1898. Los últimos de Filipinas

El atrevimiento de hacer una película histórica en España. Por un lado los que piensan que este título busca desfigurar aún más la figura de la gloria pasada española. Por otro lado, los que ensalzan el buen hacer del director y de los actores. Y en tercer lugar los que dicen que si esta hubiera sido una película americana nos hubiéramos hartado de aplaudir. Y ahora yo digo, si esta hubiera sido una película americana, no me habría gastado los seis euros y veinte céntimos de ir al cine. Lo hice porque era española y el tema me interesaba.

Porque, desde luego, buena fotografía, buen montaje, pero repleta de pamplinas, de situaciones que no se sostienen y de lugares comunes. Respondiendo a aquellos que alegan que la película trata de destruir un mito, por una vez, y los que me conocen saben que en el pasado me harté de criticar por activa y por pasiva al gafapastismo español, no lo veo. Lo que contemplo es un intento de imitar al cine norteamericano con un hecho de la historia española. Porque por ejemplo, el reflejo del sinsentido de la guerra, o de resistir once meses de asedio cuando no hacía falta, eso hace años que se viene realizando en el cine yanki con títulos como “Banderas de nuestros padres” de Clint Eastwood.

Esa es mi principal crítica de “1898, los últimos de Filipinas”, yo ahí no veo una película española. Solamente señalar la música. Esa orquestación anodina y rimbombante, ese quejido africano de fondo tan repetido hasta la saciedad desde que apareciera en Gladiator hace ya más de diez años. Con lo rico que es el folclore español, que probablemente sea el más variado y colorista de Europa, resulta vergonzorso contemplar que un director español imite y reproduzca un recurso habitual de las películas americanas. O esas licencias en el rigor histórico.
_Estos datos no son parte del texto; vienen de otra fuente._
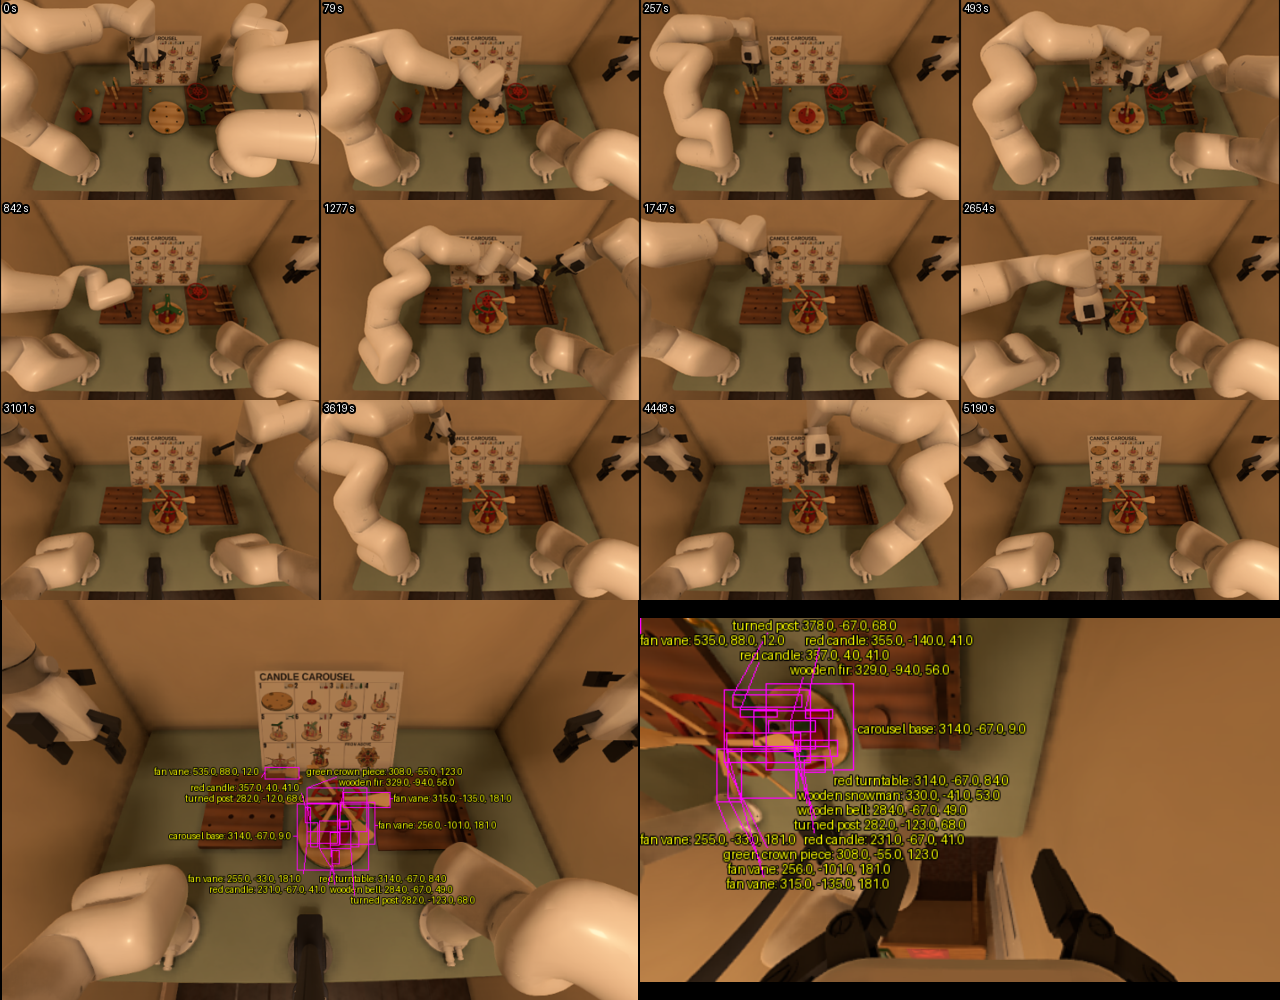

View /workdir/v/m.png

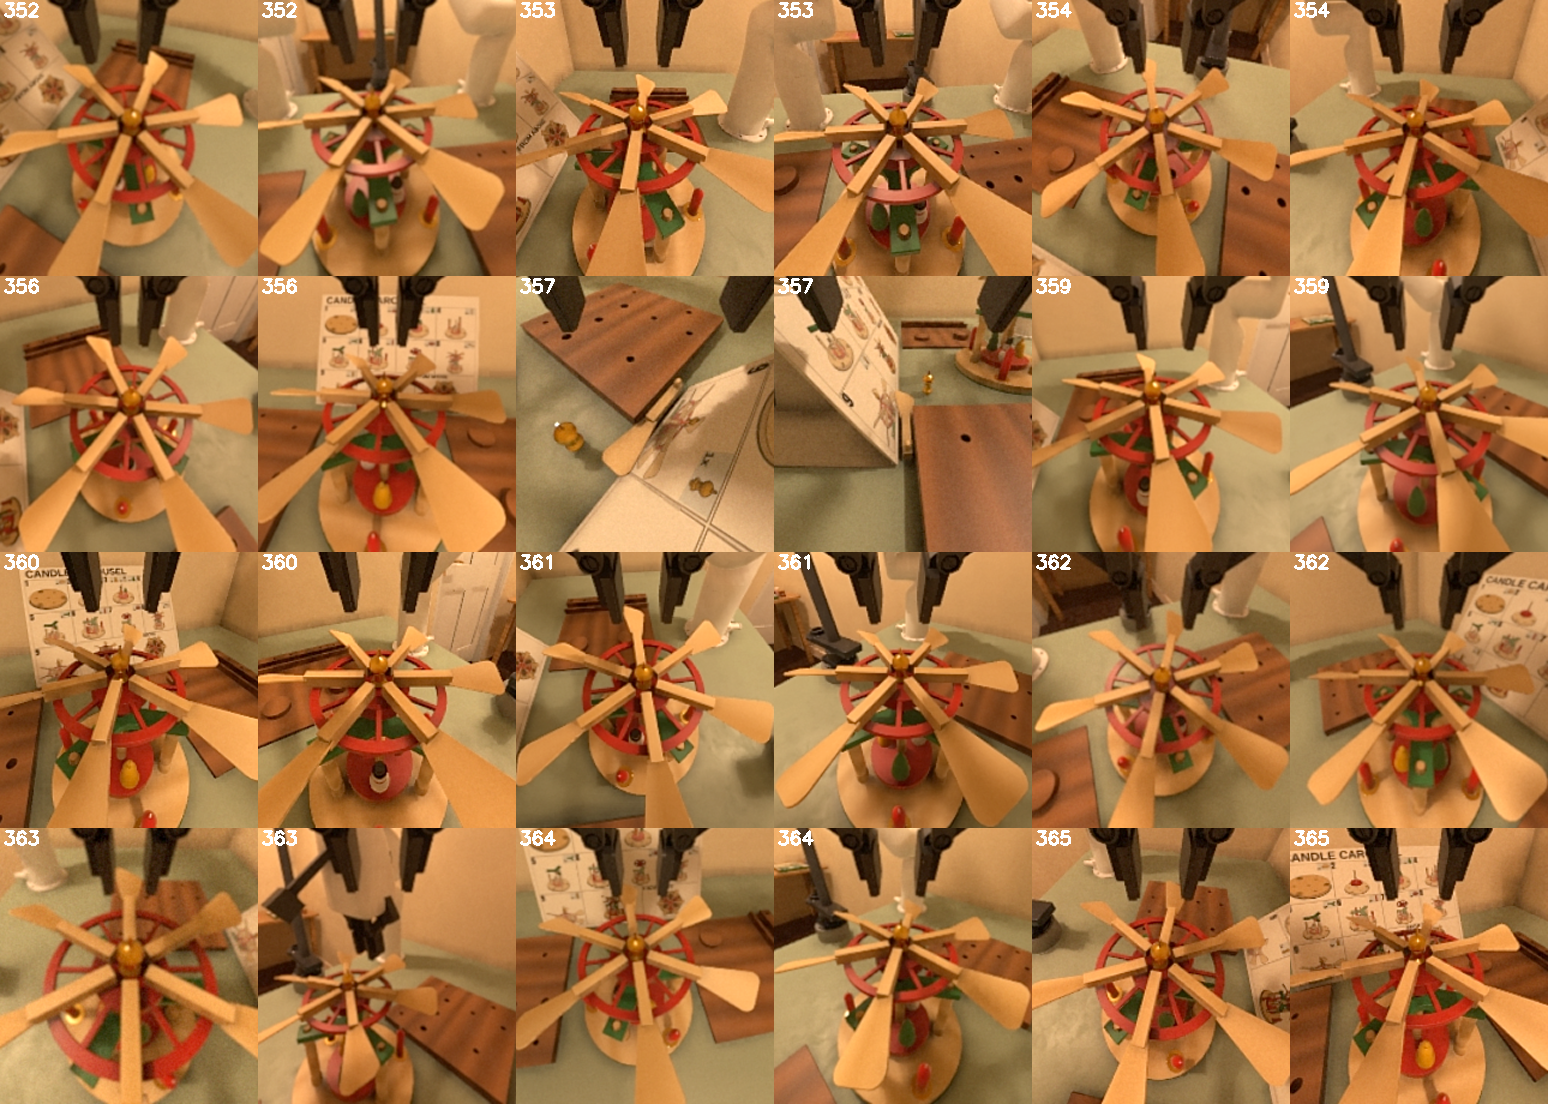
Porque es cierto que los soldados españoles, cuando fueron a Filipinas, lo hicieron porque no podían pagar la redención en metálico, eran muy jóvenes, apenas sabían disparar, y no habían estado nunca en una guerra. Ahora bien, no en Baler, no los últimos de Filipinas. Si eran soldados del segundo batallón de cazadores expedicionarios (y lo sé bien porque he investigado sobre el tema, mi abuelo fue soldado en el archipiélago, aunque no uno de los últimos), llegaron a las Filipinas a finales de 1896. Es decir, cuando el suceso de Baler ya llevaban casi dos años de guerra, habían entrado en batalla, habían sobrevivido a la malaria, no los habían llevado de vuelta a España, como sucedió con diez mil de sus compatriotas enfermos y heridos, a comienzos de 1898. Es decir, a aquellas alturas ya tenían alguna experiencia. Estaban sitiados. Pero no del modo como retrata la película. No se quedaron acojonados encerrados en la iglesias, asustados, amedrentados, sin atreverse siquiera a enseñar la cabeza. Si tenían que hacer incursiones las hacían, si tenían que salir a cazar, lo hacían. Lo único a lo que no se atrevían era a adentrarse doscientos kilómetros en la selva. Hay varios libros que hablan sobre el asunto.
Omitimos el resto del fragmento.